Speaker: Prof. Adi Wyner,  U. of Pennsylvania

 Title: Explaining the Success of AdaBoost and Random Forests as Interpolating Classifiers

Abstract: There is a large literature explaining why AdaBoost is a successful classifier. The literature on AdaBoost focuses on classifier margins and boosting's interpretation as the optimization of an exponential likelihood function. These existing explanations, however, have been pointed out to be incomplete. A random forest is another popular ensemble method for which there is substantially less explanation in the literature.

We introduce a novel perspective on AdaBoost and random forests that proposes that the two algorithms work for essentially similar reasons.
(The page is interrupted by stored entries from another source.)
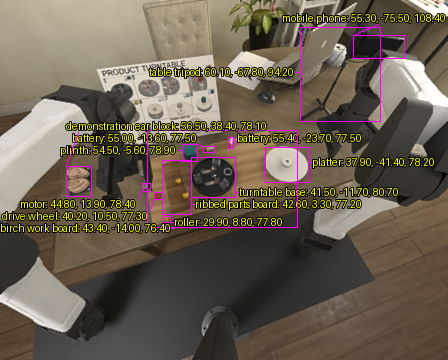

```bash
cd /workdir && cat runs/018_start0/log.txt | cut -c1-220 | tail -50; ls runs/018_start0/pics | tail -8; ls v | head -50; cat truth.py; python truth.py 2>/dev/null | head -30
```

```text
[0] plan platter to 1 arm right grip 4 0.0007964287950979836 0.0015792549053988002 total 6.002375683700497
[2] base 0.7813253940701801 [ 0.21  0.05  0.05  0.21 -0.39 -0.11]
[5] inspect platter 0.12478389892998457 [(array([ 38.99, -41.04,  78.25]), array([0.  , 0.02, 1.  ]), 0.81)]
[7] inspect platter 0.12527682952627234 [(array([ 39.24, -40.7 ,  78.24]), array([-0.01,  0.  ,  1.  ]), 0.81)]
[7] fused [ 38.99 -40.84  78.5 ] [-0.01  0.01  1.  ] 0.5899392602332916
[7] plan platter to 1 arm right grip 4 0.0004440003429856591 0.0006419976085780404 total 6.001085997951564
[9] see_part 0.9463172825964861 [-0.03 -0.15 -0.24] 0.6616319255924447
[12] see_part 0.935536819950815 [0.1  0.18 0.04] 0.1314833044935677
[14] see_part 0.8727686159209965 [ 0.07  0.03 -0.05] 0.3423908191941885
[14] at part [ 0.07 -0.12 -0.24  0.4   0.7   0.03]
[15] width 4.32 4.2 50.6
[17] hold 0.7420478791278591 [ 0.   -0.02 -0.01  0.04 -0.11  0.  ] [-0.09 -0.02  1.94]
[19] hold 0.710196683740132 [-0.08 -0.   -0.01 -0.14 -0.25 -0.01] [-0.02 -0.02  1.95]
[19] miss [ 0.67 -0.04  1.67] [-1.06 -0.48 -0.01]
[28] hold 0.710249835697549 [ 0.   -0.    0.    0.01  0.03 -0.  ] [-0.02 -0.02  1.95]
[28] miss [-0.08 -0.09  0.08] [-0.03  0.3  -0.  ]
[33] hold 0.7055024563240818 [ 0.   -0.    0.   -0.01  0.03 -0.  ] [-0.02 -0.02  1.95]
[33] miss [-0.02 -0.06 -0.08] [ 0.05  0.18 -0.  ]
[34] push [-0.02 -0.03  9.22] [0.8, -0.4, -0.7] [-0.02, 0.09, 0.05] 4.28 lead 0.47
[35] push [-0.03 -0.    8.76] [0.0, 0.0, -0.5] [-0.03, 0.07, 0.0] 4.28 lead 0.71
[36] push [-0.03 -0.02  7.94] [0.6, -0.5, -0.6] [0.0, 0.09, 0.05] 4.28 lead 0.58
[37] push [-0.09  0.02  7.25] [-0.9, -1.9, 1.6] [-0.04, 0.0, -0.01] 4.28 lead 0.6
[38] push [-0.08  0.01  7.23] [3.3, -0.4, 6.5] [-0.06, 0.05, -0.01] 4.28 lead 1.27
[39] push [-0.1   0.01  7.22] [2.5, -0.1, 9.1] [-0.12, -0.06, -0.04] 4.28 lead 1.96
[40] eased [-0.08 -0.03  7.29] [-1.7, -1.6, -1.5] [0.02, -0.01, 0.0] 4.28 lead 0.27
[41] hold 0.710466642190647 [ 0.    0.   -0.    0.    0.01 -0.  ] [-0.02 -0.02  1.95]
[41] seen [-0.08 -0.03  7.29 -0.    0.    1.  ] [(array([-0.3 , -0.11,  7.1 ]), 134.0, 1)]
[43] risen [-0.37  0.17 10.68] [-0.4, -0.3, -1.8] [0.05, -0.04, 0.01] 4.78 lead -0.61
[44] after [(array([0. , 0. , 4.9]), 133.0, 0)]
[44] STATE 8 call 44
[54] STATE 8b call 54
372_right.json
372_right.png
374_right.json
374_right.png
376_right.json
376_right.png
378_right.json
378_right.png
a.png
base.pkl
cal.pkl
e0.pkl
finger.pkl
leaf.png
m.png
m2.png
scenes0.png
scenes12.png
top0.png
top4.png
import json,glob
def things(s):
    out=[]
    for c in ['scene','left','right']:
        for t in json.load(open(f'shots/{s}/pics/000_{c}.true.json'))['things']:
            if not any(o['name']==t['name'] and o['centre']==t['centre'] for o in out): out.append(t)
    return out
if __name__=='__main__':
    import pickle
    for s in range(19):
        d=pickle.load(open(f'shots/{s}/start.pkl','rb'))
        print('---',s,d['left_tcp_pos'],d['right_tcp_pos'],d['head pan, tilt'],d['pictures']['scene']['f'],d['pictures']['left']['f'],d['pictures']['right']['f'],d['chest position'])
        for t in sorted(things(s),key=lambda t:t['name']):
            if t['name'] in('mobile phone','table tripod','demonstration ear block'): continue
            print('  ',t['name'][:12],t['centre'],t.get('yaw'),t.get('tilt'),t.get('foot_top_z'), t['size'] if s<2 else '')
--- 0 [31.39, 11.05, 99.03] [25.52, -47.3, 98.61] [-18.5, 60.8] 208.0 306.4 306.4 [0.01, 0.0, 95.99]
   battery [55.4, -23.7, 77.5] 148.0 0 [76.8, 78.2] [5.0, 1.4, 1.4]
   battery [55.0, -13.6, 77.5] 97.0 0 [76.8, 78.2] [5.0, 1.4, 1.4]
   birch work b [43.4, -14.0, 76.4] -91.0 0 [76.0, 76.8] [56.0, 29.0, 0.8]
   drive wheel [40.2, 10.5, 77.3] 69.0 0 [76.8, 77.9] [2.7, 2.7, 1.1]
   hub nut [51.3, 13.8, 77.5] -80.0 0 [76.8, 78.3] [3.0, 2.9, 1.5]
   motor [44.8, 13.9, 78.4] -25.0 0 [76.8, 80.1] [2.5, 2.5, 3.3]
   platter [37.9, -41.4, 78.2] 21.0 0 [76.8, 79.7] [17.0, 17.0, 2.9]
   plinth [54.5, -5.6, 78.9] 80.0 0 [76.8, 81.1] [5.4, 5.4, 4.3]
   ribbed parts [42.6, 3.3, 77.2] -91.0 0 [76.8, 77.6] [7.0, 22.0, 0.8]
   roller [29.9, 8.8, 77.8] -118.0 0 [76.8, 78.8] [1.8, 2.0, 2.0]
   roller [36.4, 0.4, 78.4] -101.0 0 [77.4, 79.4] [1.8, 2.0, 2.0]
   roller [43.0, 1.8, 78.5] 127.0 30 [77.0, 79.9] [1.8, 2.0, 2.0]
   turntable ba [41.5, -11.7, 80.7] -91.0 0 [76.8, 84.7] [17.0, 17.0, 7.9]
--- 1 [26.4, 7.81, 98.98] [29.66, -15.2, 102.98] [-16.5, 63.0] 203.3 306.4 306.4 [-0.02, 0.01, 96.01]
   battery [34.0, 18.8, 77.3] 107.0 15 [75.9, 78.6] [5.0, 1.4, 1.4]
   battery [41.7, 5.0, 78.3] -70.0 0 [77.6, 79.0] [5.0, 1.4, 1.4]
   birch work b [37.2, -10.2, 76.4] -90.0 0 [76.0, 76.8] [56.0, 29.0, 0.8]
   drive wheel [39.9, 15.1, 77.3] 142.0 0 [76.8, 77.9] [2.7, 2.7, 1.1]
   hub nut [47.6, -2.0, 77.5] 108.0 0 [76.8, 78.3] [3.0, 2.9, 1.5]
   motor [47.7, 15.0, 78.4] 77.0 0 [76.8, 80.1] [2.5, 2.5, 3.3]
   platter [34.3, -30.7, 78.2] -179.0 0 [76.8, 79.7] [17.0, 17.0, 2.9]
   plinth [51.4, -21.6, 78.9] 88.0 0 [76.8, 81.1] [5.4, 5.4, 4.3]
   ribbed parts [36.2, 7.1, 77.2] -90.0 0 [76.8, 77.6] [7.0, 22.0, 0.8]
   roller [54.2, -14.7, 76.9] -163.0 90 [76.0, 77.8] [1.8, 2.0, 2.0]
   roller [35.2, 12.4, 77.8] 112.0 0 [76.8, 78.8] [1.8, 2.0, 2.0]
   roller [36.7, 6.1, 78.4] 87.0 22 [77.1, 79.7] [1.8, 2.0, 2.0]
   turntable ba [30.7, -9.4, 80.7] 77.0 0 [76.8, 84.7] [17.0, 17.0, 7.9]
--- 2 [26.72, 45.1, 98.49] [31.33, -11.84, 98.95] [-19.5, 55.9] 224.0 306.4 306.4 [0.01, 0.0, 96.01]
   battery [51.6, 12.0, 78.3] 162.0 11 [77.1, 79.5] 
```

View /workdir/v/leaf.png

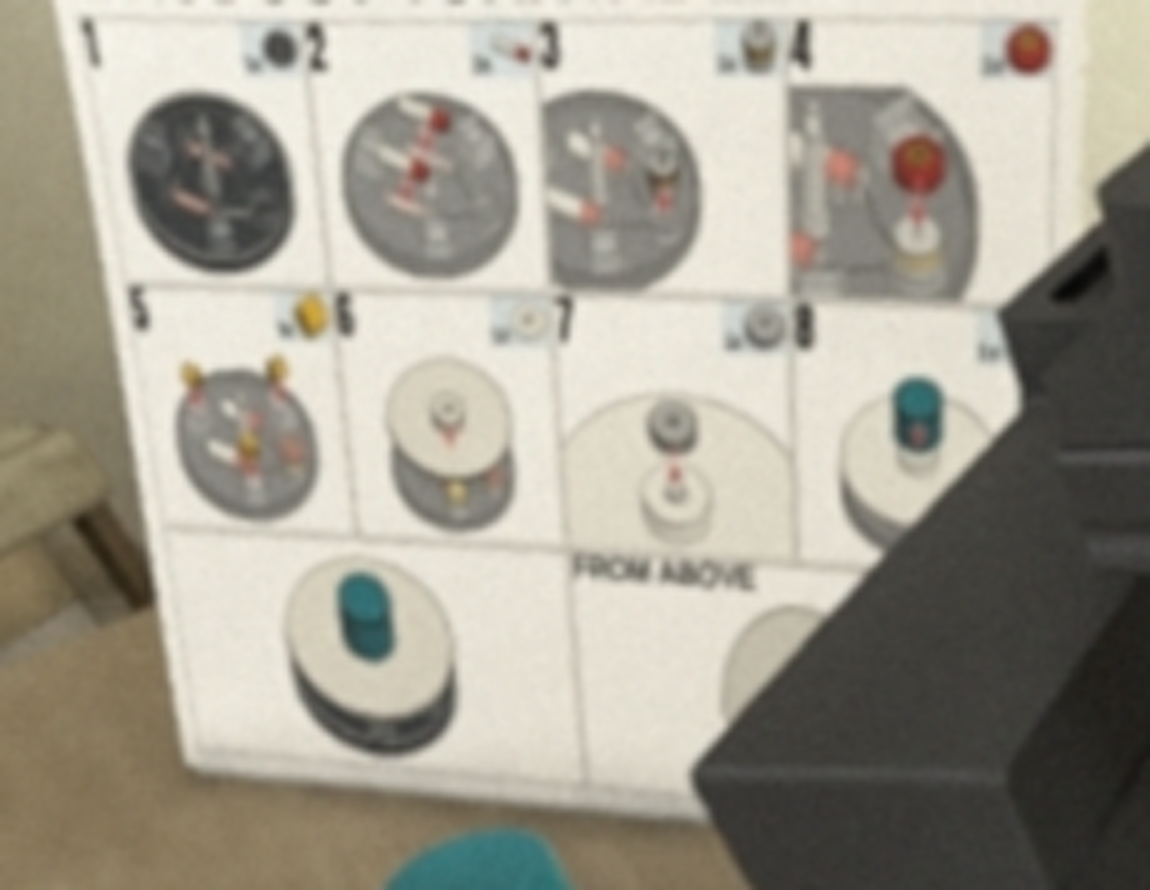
While both classifiers achieve similar predictive accuracy, random forests cannot be conceived as a direct optimization procedure. Rather, random forests is a self-averaging, interpolating algorithm which creates a "spikey-smooth” classifier. We show that AdaBoost has the same property. We conjecture that both AdaBoost and random forests  therefore succeed because of this mechanism. We provide a number of examples and some theoretical justification to support this explanation. In the process, we question the conventional wisdom that suggests that boosting algorithms for classification require regularization or early stopping and should be limited to low complexity classes of learners, such as decision stumps. We conclude that boosting should be used like random forests: with large decision trees and without direct regularization or early stopping.